Hi Randy,

Thanks for the details and hardworking. One question may or may not be an legal 
related:

Once the name is changed, will all references of ‘contrail’ in the Community 
need to be changed as well, especially the name of the packages, processes, 
binaries, etc.?

Thanks,

Edward

From: Dev [mailto:dev-boun...@lists.opencontrail.org] On Behalf Of Randy Bias
Sent: Tuesday, December 5, 2017 12:07 PM
To: dev@lists.opencontrail.org
Subject: [opencontrail-dev] The Controversy around Renaming OpenContrail
Importance: High

Hi,


            I wanted to address the concerns that many have manifested on the 
mailing list around renaming OpenContrail.  I prefer to do it in a new thread 
that has nothing to do with the conversation about renaming it.

            We all would prefer to stay with OpenContrail, but that is 
impossible at this time.  I would like to explain how we got here.
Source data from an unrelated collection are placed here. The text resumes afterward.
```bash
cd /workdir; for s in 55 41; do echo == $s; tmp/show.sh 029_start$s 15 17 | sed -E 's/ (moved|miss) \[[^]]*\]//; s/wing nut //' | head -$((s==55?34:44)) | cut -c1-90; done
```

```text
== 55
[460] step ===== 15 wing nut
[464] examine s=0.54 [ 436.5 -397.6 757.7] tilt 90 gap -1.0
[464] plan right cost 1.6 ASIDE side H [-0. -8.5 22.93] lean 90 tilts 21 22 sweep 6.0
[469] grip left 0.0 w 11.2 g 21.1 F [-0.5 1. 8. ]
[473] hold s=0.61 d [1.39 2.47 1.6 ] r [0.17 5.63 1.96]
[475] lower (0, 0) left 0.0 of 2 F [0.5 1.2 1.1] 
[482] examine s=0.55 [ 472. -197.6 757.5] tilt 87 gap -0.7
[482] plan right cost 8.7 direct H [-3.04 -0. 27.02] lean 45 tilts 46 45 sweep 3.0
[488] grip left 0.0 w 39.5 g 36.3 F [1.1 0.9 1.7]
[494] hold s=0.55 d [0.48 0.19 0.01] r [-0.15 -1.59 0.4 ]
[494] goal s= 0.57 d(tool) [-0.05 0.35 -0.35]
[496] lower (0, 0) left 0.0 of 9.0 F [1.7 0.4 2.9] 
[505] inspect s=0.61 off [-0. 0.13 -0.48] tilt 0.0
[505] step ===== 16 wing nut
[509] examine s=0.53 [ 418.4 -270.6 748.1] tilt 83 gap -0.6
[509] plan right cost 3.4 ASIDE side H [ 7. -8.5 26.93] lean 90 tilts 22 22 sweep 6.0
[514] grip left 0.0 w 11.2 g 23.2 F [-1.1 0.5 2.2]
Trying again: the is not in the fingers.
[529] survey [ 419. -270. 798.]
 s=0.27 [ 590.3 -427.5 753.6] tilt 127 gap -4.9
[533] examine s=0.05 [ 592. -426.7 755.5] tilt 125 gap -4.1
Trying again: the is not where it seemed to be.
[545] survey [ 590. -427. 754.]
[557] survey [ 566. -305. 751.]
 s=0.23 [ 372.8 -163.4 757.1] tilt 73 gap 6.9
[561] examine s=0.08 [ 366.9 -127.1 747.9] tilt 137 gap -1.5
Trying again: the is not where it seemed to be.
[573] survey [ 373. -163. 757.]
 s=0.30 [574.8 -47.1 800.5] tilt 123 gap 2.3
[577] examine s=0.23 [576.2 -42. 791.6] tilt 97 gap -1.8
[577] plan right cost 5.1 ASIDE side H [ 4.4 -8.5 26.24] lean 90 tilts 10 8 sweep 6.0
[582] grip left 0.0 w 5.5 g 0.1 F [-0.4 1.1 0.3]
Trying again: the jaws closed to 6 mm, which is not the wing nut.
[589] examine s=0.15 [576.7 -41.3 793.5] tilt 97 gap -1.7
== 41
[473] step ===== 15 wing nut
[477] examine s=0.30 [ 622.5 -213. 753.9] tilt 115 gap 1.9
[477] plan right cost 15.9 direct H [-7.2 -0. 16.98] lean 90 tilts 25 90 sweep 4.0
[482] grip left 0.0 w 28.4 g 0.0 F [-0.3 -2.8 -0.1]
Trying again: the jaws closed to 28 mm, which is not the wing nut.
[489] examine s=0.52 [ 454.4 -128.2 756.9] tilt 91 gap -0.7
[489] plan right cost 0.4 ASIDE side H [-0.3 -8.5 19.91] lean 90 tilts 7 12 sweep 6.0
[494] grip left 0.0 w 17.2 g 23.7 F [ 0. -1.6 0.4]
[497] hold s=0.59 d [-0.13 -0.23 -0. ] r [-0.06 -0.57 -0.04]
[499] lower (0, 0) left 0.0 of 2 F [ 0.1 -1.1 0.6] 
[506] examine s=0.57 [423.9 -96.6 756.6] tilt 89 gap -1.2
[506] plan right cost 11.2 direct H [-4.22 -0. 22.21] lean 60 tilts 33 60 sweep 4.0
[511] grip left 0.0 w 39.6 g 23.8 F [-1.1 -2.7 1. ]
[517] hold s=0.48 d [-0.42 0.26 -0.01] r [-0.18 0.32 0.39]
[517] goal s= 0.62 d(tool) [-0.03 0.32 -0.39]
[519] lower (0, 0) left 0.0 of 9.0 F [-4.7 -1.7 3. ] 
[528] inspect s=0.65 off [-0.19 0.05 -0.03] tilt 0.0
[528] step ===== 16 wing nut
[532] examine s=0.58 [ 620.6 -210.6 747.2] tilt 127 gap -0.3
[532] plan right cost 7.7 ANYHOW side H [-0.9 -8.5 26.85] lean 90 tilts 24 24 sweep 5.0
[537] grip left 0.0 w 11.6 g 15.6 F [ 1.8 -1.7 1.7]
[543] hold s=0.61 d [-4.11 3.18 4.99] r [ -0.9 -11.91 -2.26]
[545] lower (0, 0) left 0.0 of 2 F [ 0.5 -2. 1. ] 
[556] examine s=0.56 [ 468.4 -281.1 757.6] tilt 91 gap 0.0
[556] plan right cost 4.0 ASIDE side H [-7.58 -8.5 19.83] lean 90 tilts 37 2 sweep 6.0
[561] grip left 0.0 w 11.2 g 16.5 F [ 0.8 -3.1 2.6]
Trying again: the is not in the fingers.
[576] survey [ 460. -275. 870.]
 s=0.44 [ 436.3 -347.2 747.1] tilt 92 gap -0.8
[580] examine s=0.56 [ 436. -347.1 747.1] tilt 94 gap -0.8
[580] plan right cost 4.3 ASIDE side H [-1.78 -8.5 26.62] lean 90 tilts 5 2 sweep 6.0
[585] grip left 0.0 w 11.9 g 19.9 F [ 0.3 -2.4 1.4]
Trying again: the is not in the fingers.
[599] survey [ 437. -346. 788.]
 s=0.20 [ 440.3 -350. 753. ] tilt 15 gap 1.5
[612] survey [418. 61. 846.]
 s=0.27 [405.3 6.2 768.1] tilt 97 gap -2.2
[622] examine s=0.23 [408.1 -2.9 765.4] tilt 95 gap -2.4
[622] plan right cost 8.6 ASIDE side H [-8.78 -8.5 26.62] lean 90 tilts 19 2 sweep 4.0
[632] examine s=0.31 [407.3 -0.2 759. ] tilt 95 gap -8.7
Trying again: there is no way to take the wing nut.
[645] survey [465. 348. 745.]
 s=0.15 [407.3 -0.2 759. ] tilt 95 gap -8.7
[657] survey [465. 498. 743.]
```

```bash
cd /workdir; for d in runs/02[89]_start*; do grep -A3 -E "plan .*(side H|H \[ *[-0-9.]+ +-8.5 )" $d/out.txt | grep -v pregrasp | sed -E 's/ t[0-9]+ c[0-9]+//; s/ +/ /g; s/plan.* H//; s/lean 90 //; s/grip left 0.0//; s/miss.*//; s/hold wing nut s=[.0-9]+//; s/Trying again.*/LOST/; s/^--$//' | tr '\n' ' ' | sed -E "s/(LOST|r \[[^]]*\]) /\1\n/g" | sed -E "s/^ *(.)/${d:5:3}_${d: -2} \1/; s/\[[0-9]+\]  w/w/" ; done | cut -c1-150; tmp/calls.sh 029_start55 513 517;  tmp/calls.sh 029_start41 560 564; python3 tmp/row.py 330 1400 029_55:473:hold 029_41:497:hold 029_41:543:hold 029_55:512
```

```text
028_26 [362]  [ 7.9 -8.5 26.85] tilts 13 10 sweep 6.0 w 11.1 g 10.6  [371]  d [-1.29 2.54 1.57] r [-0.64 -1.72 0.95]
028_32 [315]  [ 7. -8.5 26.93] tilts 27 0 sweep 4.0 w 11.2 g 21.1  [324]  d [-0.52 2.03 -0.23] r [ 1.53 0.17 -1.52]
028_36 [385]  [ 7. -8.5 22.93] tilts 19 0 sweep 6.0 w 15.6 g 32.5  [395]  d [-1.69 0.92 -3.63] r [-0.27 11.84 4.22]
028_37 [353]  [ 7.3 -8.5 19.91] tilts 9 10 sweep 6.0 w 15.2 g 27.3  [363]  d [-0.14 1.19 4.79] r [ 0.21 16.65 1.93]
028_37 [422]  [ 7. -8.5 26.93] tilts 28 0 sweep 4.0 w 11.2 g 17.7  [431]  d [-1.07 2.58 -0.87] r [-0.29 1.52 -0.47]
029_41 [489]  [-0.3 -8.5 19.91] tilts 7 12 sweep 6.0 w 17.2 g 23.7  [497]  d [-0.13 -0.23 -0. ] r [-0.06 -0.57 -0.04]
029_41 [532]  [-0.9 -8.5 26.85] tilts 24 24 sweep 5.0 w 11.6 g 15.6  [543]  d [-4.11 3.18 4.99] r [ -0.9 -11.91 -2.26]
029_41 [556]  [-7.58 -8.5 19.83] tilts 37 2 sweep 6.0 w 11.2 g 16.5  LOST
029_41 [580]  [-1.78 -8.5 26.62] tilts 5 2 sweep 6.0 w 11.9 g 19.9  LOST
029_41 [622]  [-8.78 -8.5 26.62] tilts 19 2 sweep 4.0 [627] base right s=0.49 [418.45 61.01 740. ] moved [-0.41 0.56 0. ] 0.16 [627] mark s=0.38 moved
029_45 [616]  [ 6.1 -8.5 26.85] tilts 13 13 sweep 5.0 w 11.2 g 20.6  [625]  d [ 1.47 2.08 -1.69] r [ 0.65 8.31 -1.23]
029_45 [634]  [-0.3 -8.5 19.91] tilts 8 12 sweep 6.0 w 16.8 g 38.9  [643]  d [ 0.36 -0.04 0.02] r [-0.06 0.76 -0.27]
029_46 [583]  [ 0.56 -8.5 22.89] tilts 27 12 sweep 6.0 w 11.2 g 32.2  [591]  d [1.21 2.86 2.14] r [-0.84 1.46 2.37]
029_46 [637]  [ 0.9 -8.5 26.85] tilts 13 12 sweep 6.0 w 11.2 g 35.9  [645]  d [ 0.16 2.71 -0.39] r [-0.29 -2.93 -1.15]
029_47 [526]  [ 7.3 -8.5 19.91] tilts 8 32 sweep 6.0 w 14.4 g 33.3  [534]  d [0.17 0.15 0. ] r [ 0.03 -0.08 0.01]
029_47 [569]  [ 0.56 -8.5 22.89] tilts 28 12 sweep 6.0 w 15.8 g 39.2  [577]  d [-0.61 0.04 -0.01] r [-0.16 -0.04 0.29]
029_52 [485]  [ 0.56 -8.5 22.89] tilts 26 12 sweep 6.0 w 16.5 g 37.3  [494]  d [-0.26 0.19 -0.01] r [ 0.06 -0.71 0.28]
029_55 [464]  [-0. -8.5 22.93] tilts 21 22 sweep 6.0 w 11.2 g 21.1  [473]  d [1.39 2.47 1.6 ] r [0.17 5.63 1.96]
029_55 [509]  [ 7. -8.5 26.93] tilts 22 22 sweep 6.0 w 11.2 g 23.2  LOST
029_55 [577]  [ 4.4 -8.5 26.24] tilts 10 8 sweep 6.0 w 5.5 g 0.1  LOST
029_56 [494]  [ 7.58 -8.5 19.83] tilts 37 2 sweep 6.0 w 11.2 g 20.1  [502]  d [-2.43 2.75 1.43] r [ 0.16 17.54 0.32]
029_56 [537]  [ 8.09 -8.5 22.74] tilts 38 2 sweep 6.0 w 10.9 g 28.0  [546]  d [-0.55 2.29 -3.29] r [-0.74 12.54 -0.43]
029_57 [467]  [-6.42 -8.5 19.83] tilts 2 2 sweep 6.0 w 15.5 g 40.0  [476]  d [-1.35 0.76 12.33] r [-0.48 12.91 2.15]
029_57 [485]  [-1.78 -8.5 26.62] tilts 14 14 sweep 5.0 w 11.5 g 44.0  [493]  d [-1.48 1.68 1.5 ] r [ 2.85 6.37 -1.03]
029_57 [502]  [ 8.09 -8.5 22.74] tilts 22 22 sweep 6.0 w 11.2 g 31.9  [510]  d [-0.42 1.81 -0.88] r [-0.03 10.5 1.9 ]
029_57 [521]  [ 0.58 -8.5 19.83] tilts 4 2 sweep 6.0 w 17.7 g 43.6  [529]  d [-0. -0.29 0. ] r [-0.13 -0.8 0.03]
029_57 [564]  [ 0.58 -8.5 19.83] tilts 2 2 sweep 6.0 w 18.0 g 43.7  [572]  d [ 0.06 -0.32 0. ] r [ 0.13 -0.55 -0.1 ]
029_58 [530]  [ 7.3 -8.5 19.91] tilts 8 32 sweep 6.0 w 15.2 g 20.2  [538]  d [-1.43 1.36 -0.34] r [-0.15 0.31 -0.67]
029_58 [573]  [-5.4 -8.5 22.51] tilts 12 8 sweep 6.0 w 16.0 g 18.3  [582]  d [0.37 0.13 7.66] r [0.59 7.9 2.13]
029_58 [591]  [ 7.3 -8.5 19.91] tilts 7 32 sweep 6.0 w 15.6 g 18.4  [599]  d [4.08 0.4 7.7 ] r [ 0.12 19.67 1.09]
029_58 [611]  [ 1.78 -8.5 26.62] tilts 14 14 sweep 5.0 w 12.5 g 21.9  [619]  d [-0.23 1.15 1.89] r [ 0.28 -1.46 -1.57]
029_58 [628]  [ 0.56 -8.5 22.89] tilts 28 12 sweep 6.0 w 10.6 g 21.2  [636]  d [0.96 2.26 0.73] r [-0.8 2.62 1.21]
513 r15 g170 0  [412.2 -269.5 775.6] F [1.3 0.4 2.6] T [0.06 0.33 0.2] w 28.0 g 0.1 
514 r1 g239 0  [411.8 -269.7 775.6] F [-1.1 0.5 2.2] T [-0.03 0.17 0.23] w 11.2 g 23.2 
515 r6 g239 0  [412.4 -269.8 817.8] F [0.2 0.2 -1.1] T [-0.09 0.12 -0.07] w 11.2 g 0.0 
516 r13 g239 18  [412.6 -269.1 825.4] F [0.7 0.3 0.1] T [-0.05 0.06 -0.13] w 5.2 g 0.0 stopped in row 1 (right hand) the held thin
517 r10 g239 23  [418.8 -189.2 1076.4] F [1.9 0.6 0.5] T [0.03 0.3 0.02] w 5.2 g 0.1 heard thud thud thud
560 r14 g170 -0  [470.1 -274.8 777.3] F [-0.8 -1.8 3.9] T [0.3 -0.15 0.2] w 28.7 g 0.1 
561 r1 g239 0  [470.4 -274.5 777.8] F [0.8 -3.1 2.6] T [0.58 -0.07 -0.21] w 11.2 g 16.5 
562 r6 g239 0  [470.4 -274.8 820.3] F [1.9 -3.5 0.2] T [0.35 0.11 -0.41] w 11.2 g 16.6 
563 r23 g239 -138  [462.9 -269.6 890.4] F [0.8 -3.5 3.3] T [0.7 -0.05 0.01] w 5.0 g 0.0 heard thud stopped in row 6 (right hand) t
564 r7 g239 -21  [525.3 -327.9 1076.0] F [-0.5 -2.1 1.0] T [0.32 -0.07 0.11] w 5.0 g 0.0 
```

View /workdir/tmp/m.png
            To recap, we’re in the process of creating a vehicle that would 
allow community-led governance of OpenContrail.  That process will result in 
some kind of entity, besides Juniper, that owns the governance, codebase, and 
related trademarks.  There is no way around this, it is simply a result of this 
entire process.  A multi-vendor or multi-party entity has to takeover Juniper’s 
prior role.

            Now a brief aside on the trademarks and naming of products based on 
OpenContrail.  Regardless of LF’s practice on any of its projects, more 
generally speaking once you have a multi-party entity that owns a trademark, 
that entity decides what the trademark policy is surrounding its projects.  For 
example, in OpenStack, there is a certification program and products are named 
“<Vendor Name> OpenStack”, such as RedHat OpenStack and Mirantis OpenStack.  
For Hadoop, the project name is reserved, and instead vendors like Pivotal, 
Cloudera, and Hortonworks use a different name for their product and the 
project name of Hadoop is reserved for the open source project itself.  We have 
to take one of these paths regardless of where we land from a foundation 
perspective.

            What’s important to understand here is that whether we create our 
own foundation or join another foundation, these issues will exist.  They 
cannot be avoided.

            From my perspective, the preferred path was to assign the 
OpenContrail trademark to the OpenContrail community and retain the Contrail 
trademark.  Unfortunately, all of the legal teams involved unanimously agreed 
that this would make enforcement of either trademark problematic as the two 
terms are too similar.

            This meant that Juniper had to make a decision regarding assigning 
the two trademarks together or retaining them.  This created a quandary for us 
and we debated the issue for a long time.  It’s been months of wrangling to be 
honest.  Ultimately, we decided that while we had been giving a significant 
amount to the community and the process of transitioning governance, we simply 
could not justify the huge expense and opportunity cost to Juniper as a 
business of renaming the Contrail product line.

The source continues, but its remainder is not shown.